Эмпирическая программа анализа опыта, начатая В. Оствальдом, Э. Махом, Ч. Пирсом, А. Пуанкаре, П. Дюгемом, обрела завершенный вид в прагматизме У. Джемса и в особенности в «эмпирическом натурализме» Дж. Дьюи, сделавших опыт отправным пунктом философствования. Исследование опыта в прагматизме было столь детальным и своеобразным, что можно говорить о прагматической парадигме опыта.

У. Джемс определял опыт очень абстрактно — как «поток сознания» или «поток субъективной жизни», в котором мышление ведет нас от одного фрагмента к другому.
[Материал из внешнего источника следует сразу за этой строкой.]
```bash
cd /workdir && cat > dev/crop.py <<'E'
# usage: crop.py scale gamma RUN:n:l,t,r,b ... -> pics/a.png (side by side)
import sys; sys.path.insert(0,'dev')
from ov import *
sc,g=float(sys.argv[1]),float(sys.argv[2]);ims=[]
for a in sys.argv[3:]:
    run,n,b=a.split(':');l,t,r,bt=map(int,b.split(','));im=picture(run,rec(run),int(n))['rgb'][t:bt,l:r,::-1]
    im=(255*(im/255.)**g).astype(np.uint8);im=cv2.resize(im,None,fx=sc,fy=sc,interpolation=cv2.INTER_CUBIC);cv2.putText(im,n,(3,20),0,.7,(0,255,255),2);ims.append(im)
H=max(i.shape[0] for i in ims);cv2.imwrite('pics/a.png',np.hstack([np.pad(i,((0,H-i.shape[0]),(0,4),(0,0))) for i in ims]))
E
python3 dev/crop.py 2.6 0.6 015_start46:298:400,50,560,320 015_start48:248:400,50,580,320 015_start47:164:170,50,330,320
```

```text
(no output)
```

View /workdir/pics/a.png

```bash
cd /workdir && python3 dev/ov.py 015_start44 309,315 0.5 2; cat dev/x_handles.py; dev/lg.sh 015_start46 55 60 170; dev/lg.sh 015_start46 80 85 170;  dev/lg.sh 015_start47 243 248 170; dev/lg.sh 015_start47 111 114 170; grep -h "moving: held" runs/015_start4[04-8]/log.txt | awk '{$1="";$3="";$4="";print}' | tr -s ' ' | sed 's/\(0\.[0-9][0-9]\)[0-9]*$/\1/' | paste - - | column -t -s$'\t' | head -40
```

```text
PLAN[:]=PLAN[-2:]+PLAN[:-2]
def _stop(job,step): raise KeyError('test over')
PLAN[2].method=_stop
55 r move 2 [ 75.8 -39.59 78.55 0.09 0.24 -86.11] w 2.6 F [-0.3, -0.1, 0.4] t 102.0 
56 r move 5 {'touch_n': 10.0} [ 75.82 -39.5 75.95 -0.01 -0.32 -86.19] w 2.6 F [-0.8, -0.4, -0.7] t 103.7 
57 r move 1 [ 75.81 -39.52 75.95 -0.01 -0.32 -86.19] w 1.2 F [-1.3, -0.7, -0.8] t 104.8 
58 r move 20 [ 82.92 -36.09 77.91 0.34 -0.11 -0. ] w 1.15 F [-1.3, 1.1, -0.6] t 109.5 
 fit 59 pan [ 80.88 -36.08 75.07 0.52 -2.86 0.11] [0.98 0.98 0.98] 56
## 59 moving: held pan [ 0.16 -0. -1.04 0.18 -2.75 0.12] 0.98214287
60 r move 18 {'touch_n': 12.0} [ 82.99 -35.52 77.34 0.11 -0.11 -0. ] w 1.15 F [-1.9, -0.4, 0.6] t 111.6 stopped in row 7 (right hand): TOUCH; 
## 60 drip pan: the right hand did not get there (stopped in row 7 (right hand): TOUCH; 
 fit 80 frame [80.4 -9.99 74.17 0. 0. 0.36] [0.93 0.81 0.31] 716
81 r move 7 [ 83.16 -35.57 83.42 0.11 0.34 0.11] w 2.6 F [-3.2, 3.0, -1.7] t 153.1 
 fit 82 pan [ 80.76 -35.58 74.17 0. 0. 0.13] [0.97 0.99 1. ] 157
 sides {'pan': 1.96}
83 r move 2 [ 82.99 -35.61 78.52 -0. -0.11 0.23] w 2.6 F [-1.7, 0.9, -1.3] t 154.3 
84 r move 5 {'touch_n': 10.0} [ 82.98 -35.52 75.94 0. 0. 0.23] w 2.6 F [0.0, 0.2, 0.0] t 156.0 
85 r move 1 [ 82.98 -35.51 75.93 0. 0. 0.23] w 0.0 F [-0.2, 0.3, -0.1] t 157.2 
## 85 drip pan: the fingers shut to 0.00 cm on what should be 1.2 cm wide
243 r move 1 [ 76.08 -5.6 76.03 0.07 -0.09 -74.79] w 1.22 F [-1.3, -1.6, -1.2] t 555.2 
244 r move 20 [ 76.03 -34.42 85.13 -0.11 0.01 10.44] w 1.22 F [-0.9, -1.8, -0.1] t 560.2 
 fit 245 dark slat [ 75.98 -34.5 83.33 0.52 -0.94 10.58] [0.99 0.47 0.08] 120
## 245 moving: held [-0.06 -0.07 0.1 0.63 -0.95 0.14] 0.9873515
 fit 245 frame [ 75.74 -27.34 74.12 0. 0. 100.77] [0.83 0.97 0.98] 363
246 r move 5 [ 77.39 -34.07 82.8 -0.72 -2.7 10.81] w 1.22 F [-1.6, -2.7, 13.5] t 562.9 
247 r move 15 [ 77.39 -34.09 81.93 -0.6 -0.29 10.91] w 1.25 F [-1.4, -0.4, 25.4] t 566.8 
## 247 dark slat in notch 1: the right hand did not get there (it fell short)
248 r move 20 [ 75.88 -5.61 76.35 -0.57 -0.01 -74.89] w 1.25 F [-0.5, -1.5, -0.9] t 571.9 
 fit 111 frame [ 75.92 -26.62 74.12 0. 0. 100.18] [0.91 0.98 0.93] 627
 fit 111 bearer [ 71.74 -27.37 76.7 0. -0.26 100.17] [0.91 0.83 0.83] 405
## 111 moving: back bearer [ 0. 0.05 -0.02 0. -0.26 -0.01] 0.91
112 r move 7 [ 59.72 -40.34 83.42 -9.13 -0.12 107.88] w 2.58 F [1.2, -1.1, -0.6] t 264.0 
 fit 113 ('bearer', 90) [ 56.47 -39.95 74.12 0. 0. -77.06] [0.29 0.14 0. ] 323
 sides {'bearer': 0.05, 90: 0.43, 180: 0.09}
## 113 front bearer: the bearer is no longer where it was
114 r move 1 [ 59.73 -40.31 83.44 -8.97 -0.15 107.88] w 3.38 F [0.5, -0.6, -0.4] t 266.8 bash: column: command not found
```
Мышление как «способность ориентироваться в новых для нас данных опыта»18оказывается истинным, если оно обеспечивает такое согласование опыта, которое идет нам во благо: «Истина какого-либо состояния означает именно этот процесс выгодного вождения... Когда какой-нибудь элемент опыта... внушает истинную мысль, то это означает лишь, что мы позже или раньше сумеем с помощью этой мысли войти в конкретную обстановку опыта и завязать с нею выгодные связи»12.

В прагматизме повседневный, обыденный опыт, включающий в себя мир чувств, переживаний и все формы человеческой активности, объявляется единственной реальностью. В особенности холистское понимание опыта было характерно для Дьюи. Понятие «опыт» в его концепции охватывает и то, что воспринимается в опыте, и субъекта восприятия, и сам акт восприятия. Получается, что вне опыта ничего нет: «Опыт обозначает все, что переживается в опыте, мир событий и лиц; он обозначает мир, воспринятый в опыте, деятельность и судьбу человека»19. При таком широком понимании опыта дуализм сознания и тела теряет смысл, а само понятие опыта становится крайне расплывчатым и противоречивым. Опыт — это не только способ нашего отношения к окружающему миру, но и сам этот мир, включая и нас самих. Даже природу Дьюи не противопоставляет опыту и не рассматривает как нечто от него не зависящее: то, что создано эволюцией природы, входит в опыт наравне с тем, что вносит в него человек своей историей и собственной субъективностью.

В опыте отсутствует всякое различие между субъектом и объектом, физическим и ментальным, индивидом и обществом, фактами и ценностями. «Ткань» опыта творится во взаимопереходах физического и психического, природного и социального, индивидуального и общественного. В отличие от Джемса, Дьюи не отождествляет опыт с «потоком сознания», но включает в него также бессознательное и привычки. В опыт включаются как чувственные объекты, так и человек с его идеями, чаяниями и переживаниями, его деятельность и судьба.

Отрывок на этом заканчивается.